• Philip J. Hilts: Protecting America’s Health: The FDA, Business, and One Hundred Years of Regulation; Alfred A. Knopf; 2003; 410 pp.; $26.95

WASHINGTON—Milton Friedman, I think, once compared regulating on the basis of corporate misdeeds to a competition where you select the second singer after listening only to the first. When it comes to food and health, Phil Hilts, a veteran medical reporter, runs the same sort of abbreviated audition. His latest book is an eminently readable, amply documented history of the U.S. Food and Drug Administration, from its origin nearly a century ago to its current status as regulator of nearly one-fourth of American consumer expenditures. Unfortunately, it is also a boneheadedly one-sided book.

Let’s start with something simple, such as ketchup. Hilts’ first regulatory hero is Dr. Harvey Wiley, a government chemist who in the early 1900s began campaigning for a ban on many food preservatives. Wiley came close to getting President Teddy Roosevelt’s backing for a prohibition on benzoate in ketchup, but failed. Hilts closes the chapter with Wiley being supposedly vindicated by history, as the firms that originally opposed him eventually stopped using the chemical.

You won’t learn it from this book, but Wiley’s views of benzoate’s risks turned out to be wrong; even today, the chemical is widely used as a preservative. Banning benzoates in Wiley’s time might well have increased ptomaine poisonings. And finally (for you public choice fans), it’s likely that the few ketchup companies that supported Wiley, such as Heinz, had more than the public interest at heart. Yes, they used better tomatoes and production methods, but they also charged more — Heinz cost more than twice as much as regular ketchup. Wiley’s ban would have helped Heinz competitively, while punishing people who had better use for their money than high-priced ketchup.
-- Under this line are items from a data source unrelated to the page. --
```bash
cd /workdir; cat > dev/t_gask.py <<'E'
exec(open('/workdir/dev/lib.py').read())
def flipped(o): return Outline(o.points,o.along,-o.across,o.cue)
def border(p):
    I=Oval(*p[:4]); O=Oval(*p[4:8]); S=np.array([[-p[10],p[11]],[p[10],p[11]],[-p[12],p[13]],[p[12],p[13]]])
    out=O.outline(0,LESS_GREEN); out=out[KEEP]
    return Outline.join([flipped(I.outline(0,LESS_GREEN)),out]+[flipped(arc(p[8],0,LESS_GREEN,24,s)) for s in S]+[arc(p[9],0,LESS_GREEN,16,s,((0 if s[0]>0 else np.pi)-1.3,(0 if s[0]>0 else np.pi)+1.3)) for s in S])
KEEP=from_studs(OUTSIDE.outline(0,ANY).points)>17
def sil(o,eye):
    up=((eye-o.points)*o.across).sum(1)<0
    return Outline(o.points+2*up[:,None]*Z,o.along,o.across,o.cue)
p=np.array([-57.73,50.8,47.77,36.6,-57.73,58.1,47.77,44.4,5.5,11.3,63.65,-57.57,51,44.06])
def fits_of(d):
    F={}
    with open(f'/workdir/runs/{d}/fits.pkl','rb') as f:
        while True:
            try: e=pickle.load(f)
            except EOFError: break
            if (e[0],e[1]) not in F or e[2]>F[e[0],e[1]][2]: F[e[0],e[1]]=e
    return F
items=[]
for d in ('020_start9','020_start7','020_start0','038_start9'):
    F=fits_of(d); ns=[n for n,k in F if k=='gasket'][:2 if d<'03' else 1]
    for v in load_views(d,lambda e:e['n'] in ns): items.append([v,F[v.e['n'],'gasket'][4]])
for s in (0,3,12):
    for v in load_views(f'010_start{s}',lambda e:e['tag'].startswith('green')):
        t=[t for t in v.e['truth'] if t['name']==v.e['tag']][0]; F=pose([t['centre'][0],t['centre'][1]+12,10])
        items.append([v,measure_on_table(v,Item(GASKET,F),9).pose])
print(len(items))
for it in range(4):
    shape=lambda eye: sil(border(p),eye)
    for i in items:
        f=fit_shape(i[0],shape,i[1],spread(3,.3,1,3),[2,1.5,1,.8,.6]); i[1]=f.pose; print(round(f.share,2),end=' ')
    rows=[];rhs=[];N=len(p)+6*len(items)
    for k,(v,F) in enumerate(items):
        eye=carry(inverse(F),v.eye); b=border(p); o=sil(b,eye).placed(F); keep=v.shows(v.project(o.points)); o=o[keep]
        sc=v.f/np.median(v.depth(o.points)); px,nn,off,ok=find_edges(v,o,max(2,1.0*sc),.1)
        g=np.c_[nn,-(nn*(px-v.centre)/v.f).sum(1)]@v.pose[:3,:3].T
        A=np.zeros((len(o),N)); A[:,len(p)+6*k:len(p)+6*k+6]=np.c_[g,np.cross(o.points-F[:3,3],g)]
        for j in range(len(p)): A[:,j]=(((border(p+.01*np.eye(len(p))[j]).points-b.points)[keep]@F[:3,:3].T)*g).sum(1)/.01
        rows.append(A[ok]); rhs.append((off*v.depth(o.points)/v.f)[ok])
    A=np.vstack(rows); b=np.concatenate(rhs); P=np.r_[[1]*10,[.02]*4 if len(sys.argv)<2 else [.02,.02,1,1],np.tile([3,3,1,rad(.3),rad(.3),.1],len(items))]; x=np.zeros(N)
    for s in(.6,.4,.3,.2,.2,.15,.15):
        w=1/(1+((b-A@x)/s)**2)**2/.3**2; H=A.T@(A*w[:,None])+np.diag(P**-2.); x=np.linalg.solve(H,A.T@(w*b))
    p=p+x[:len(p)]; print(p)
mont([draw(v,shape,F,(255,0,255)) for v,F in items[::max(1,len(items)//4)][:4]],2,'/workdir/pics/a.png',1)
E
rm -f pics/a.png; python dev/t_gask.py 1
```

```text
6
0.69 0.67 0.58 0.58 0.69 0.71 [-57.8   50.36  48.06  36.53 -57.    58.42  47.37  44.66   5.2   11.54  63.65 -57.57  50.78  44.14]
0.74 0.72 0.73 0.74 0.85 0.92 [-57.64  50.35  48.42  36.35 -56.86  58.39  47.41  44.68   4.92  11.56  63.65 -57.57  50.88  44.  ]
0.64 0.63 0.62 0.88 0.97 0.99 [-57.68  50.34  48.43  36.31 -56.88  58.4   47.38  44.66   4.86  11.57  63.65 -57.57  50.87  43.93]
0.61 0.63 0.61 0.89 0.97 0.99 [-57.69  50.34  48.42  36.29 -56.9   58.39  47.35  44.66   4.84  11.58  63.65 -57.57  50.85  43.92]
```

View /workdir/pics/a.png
Medicine is more complicated than ketchup, but Hilts’ simplistic approach doesn’t change here. In his world, corporate greed is to blame for all defective drugs, FDA’s incentives are always beneficial, and the few government mistakes that he acknowledges could be cured by more funding. As for the lives lost because of FDA delays in approving new therapies, those are a figment of the New Right conspiracy to dismantle the agency.

For example, Hilts excuses FDA’s three-year delay in approving Interleukin-2 for advanced kidney cancer because, he says, the drug “was useful to only a small number of patients” and, during the delay, the agency provided “early availability for those who felt they needed to take the risk.” Now it’s true that Interleukin-2 produced temporary remissions for only 15 percent to 20 percent of those taking it, and that the drug itself was highly dangerous, but many patients preferred that to the 100 percent death rate of the disease itself. As for its alleged pre-approval availability, the head of the National Kidney Cancer Association had a one-word comment at the time: “bulls–t.”

Compare this to Hilts’ stirring account of how FDA took only six weeks to approve the first of the protease inhibitors for AIDs. FDA didn’t insist on data of reduced mortality, because such information would have taken far more time to collect and demanding it was viewed as unethical given the life-and-death situation of AIDS patients. Instead, the agency approved the drug on the basis of preliminary data that showed improved cellular function.

AIDS patients were highly organized; kidney cancer patients were not. If they had been, they probably would have been treated better by FDA. When access to new therapies is controlled by government, political clout may well be a factor in who gets better service. But this issue doesn’t fit into Hilts’ framework.

Corporate wrongdoing has certainly been a factor in such medical disasters as thalidomide and the Dalkon Shield, but regulatory delays inflict at least as much damage. When FDA approves a lifesaving therapy, some number of people had to have died waiting for the agency to act. Hilts, however, refuses to acknowledge this. He characterizes as “grotesque” the argument that FDA’s focus on preventing bad drugs may lead it to delay or deny useful drugs. But this risk is clear. While defective drugs and delayed drugs both have adverse medical consequences, their political impacts are incredibly different. Drug recalls are the subject of news stories and congressional hearings. Drug delays, on the other hand, rarely get noticed; all that their victims know is that their doctors couldn’t do more for them. The skewed regulatory incentives that result were acknowledged by former FDA head David Kessler, another of Hilts’ heroes, who wrote that “speeding access to urgently needed products was not nearly so deeply ingrained in our culture.”

Sam Kazman is general counsel of the Competitive Enterprise Institute (www.cei.org), a Washington, DC-based free-market advocacy organization.